INTERVIEWER: Where is the artistry in poetry? Is it the imagery, the cadence, the choice of subject?

COLLINS: Well, it’s sort of like doing six or seven things at a time. In prose, one just has to write sentences, one after the other. In poetry, you have to — you don’t have to write sentence, but I haven’t had a better way to express myself than the sentence, and lines at the same time. Because the line is the second unit or maybe the primary unit of poetry. So lines are delivered one at a time. So those are two things to think about. And even packaging the poem into stanzas is another consideration that is part of the craft of poetry.

INTERVIEWER: When you hold classes with students about poetry, you talk about X-raying a poem. I think we’re hearing a little bit of that right now. Can you explain a little bit more what that means?
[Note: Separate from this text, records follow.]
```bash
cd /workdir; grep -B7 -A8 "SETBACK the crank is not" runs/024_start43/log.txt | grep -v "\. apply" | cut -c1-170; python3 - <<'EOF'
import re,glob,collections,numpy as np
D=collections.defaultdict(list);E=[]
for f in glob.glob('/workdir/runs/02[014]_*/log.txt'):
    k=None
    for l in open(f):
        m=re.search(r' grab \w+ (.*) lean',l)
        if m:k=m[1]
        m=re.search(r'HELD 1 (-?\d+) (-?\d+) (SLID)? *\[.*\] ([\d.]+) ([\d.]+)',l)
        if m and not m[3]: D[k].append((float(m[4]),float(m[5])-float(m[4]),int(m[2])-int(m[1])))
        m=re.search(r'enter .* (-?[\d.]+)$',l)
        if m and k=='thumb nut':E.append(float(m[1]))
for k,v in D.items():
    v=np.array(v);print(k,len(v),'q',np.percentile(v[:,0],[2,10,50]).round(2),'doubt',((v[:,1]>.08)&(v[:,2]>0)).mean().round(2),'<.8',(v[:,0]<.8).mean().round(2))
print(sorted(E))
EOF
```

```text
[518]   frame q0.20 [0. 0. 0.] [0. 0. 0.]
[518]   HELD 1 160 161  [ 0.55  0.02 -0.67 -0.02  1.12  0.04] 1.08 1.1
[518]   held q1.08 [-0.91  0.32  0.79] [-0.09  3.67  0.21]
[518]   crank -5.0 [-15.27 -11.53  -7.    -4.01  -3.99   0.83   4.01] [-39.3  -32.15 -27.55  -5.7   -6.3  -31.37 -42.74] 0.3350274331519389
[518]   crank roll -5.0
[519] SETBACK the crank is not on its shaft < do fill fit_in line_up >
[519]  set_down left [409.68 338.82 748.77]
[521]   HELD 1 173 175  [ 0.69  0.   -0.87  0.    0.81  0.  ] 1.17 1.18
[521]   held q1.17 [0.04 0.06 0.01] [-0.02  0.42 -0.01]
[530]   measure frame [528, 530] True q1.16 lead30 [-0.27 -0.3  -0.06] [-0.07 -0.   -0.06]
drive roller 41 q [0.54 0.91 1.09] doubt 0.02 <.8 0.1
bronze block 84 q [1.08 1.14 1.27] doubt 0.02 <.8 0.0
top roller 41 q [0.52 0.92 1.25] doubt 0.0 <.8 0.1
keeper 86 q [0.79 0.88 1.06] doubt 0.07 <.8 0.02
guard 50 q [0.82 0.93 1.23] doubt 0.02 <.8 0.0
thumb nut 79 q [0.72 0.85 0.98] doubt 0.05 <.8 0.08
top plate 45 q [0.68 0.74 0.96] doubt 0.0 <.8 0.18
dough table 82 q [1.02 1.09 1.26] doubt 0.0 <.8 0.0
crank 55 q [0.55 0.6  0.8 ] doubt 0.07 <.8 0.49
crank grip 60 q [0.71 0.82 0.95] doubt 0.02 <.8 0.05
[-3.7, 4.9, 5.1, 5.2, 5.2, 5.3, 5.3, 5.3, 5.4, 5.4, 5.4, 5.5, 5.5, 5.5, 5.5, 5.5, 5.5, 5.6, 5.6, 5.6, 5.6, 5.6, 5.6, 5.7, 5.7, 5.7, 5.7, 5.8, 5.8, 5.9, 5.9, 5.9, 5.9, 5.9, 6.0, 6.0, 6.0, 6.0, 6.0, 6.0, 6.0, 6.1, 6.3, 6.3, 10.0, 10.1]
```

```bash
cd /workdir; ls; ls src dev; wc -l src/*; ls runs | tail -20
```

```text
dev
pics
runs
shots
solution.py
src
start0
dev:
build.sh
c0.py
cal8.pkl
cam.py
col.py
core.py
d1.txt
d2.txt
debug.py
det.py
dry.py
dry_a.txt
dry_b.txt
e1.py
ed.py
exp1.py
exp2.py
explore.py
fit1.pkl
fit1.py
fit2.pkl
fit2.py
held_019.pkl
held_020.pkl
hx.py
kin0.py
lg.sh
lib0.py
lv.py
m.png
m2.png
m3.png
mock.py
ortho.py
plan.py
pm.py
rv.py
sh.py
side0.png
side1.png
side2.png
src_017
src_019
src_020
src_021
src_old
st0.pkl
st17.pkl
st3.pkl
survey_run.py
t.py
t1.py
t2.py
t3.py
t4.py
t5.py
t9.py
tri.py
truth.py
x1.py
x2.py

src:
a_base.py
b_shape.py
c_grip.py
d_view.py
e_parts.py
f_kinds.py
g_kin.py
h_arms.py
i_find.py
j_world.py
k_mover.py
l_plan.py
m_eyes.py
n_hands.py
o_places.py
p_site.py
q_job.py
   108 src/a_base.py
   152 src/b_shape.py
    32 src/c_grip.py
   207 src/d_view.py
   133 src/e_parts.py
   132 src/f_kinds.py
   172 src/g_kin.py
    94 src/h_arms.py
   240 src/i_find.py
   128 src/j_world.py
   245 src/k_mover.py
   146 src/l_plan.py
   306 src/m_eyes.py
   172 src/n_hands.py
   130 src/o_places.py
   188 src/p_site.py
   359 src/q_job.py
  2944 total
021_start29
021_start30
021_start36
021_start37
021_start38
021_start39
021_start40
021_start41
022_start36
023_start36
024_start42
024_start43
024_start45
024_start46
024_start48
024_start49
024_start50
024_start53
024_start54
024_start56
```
COLLINS: Well, I think to X-ray a poem is really to find how it gets through itself. When I start a poem, I have an inkling of where the thing is going. I’m not completely in the dark, but I don’t know exactly where it’s going, and that curiosity is kind of what drives me to continue through the poem. And I think if we take a famous poem and we imagine that Keats has written four lines of it, but he doesn’t know what the fifth line is or any of the subsequent lines, then we have a sense that the art of poetry is really a matter of finding a path, an imaginative path which results in a conclusion or some kind of ending. So when I teach poetry, I try to not use the question what does this poem mean, so much as how does this poem continue, how does it commence and how does it keep going, and how does it stop?